Кольман без сил упал в кресло, закрыв лицо руками.
--Месье адвокат, обратился Чумаченко к Кольману,--я хочу, чтобы вы рассказали всё консулу и предъявили все доказательства, что лежащий в гробу человек—Колиньи, убийца настоящего герцога. Но есть ещё один человек, умнее, чем Колиньи. Ещё один человек, кроме Помпиду, который всё знал. Ещё один заговорщик.—Чумаченко сделал паузу и едва слышно произнёс.—Это его убийца.


                Г Л А В А   9

В глубокой тишине Чумаченко подошёл к гробу и остановился, глядя на лицо лежащего в нём человека.
--Знаете,--сказал Кольман с трудом выговаривая слова,--наконец-то я отчасти успокоился. Я рад только одному. Это бессмысленно…Это не важно, наверное, но мне нравилось представлять себе Рауля, дрожащего от страха за свою жизнь, как это было с фальшивым Раулем, когда он ко мне пришёл.—Он повёл рукой и медленно оглядел комнату.—Представители рода де Ришелье были смелыми и отважными людьми!
Он только и сказал: «Де Ришелье были отважными!»--но при этом так выпрямился, так стиснул пальцы в кулак, что стала видна его торжествующая гордость…Наконец Кольман более спокойно произнёс.
--Как он умер?
--Тело уже сильно  разложилось, как вы видели. Но думаю, мы установим, что он был убит страшным ударом по затылку сзади.
Тут доктор Шнайдер, который размышлял, утонув в кресле, поднял руку.

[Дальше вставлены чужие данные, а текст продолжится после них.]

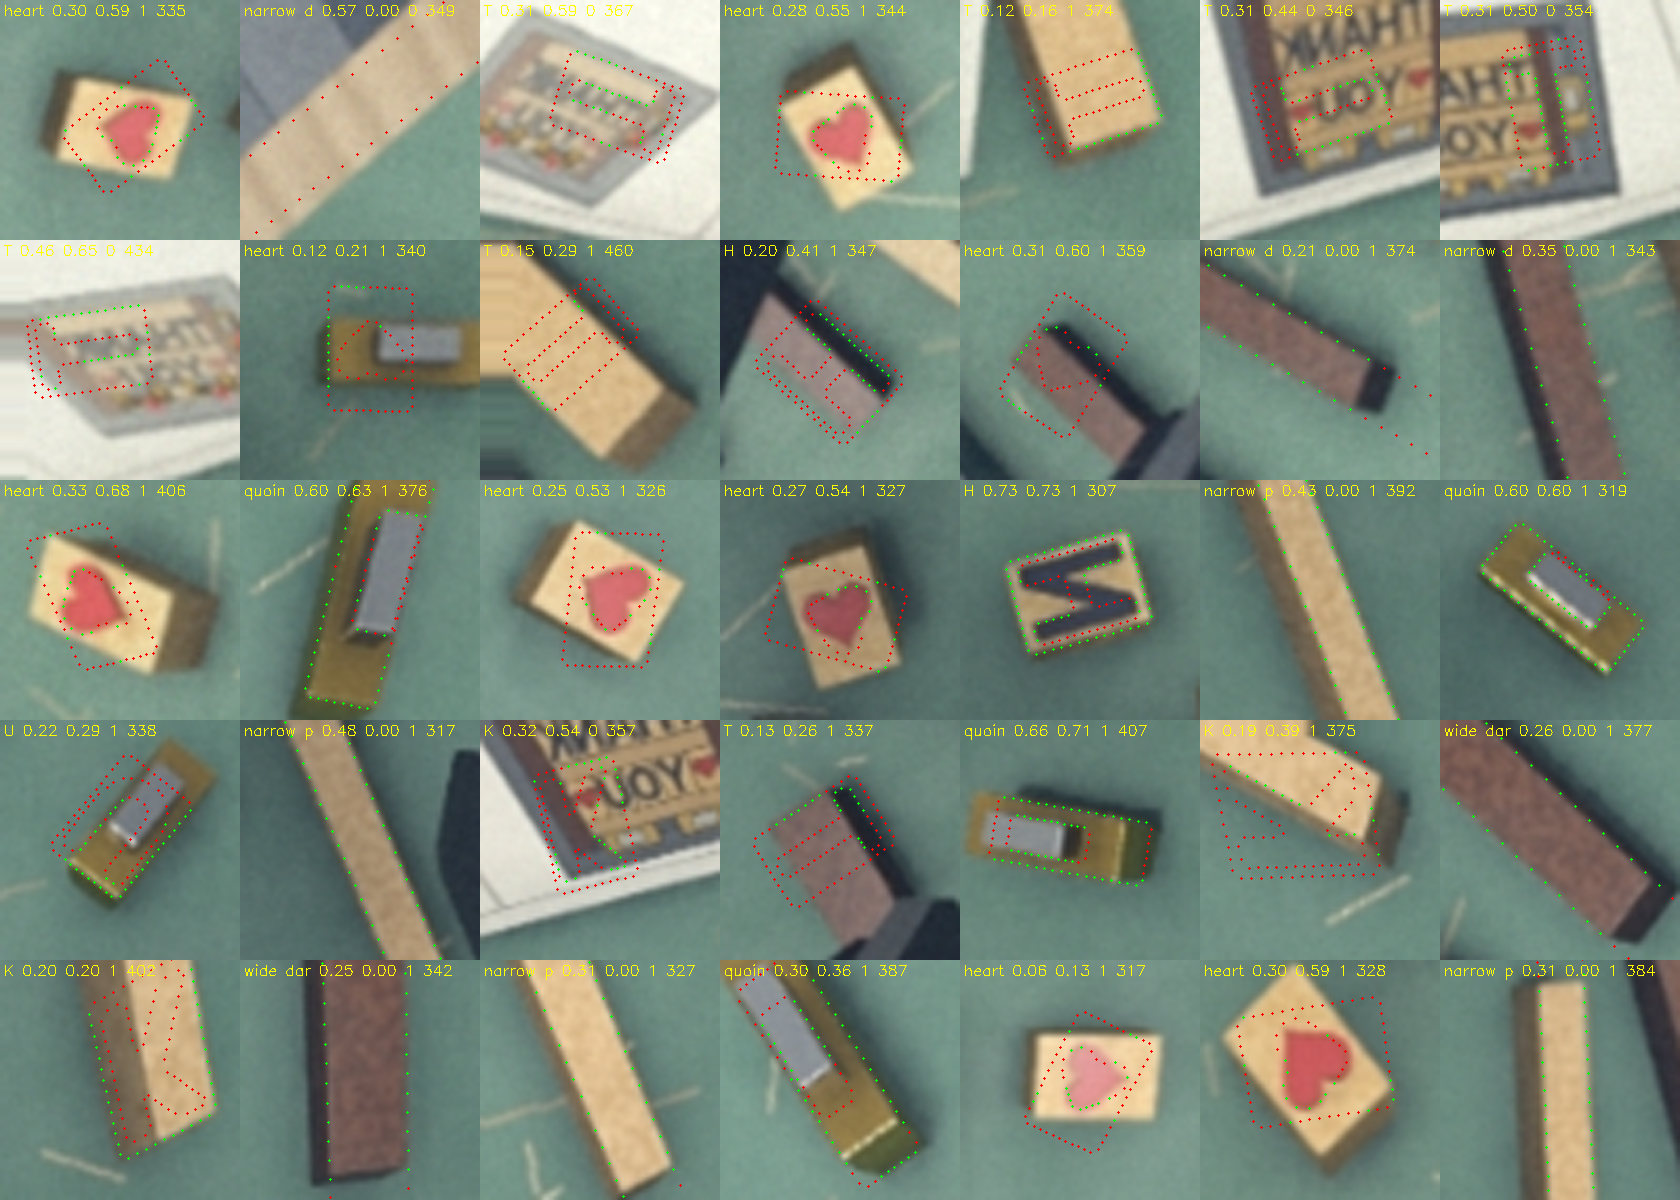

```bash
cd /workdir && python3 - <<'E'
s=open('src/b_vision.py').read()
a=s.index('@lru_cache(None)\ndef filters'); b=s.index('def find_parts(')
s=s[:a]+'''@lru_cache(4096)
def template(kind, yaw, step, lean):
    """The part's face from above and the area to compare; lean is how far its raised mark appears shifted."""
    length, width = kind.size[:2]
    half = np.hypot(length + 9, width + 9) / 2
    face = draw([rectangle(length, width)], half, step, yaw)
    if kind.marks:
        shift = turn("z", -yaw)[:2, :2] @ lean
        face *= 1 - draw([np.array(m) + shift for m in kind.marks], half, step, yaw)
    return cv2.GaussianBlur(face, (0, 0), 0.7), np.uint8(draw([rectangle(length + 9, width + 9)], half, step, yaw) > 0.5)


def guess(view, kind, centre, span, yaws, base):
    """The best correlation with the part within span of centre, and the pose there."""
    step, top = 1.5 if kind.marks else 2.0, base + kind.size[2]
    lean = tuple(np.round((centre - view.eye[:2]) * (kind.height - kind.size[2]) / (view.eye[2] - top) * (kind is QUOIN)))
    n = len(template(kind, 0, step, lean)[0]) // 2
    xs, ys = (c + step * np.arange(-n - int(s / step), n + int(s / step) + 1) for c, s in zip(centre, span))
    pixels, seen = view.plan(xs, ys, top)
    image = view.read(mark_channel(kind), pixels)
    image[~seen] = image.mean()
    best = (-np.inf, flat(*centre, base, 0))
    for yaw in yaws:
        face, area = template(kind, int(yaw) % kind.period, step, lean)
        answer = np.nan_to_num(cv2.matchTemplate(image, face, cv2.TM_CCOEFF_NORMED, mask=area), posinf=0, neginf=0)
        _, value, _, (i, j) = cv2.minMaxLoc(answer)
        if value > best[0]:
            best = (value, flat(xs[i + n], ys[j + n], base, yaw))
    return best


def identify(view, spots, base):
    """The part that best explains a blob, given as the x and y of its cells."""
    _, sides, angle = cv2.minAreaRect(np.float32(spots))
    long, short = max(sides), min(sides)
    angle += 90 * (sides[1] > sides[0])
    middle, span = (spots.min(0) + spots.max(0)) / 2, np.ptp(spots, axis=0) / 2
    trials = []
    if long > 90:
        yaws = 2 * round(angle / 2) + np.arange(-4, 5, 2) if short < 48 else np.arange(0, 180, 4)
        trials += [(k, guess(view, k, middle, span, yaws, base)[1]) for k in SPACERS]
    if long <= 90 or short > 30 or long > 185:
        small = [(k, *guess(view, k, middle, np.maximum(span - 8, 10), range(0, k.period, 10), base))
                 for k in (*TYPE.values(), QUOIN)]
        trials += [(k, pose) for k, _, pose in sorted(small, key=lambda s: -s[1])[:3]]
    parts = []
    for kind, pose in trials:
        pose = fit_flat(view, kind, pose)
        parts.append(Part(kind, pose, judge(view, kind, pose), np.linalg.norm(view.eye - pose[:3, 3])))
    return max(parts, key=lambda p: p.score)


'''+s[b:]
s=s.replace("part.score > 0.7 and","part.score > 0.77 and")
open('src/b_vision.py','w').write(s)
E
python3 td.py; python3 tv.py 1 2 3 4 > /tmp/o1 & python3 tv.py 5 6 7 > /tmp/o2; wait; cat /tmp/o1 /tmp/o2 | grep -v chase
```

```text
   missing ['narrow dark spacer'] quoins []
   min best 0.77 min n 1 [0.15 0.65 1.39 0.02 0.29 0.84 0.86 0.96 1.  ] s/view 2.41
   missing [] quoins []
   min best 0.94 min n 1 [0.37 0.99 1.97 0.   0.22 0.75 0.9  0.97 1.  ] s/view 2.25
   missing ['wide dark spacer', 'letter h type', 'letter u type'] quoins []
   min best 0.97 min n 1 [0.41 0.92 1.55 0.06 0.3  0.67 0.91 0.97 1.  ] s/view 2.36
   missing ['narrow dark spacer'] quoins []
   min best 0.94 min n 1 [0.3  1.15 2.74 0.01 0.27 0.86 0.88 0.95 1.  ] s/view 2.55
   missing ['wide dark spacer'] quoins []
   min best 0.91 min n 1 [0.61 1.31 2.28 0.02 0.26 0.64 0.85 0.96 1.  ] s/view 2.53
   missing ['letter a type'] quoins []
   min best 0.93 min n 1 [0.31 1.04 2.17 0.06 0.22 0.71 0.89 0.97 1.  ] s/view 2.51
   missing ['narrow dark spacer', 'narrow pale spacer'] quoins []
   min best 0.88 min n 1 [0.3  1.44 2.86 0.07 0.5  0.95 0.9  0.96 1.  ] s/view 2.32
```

--Минутку! Постойте! Для меня всё это слишком быстро. Некоторые из этих пунктов вы довольно понятно объяснили,--признался он,--но об остальных вы, вероятно, догадались каким-то сверхъестественным путём! Я возражаю. Я жду от полиции работы, а не магических фокусов. Как вы можете знать, что у него разбит череп? Вы же не осматривали в подвале его труп!
--Почему не осматривал? Собственно, именно это я и сделал вчера. Я вынул из стенки сверху несколько кирпичей, а потом поставил их на место.
--Вчера? Вы ничего нам об этом не говорили. А ведь я был здесь.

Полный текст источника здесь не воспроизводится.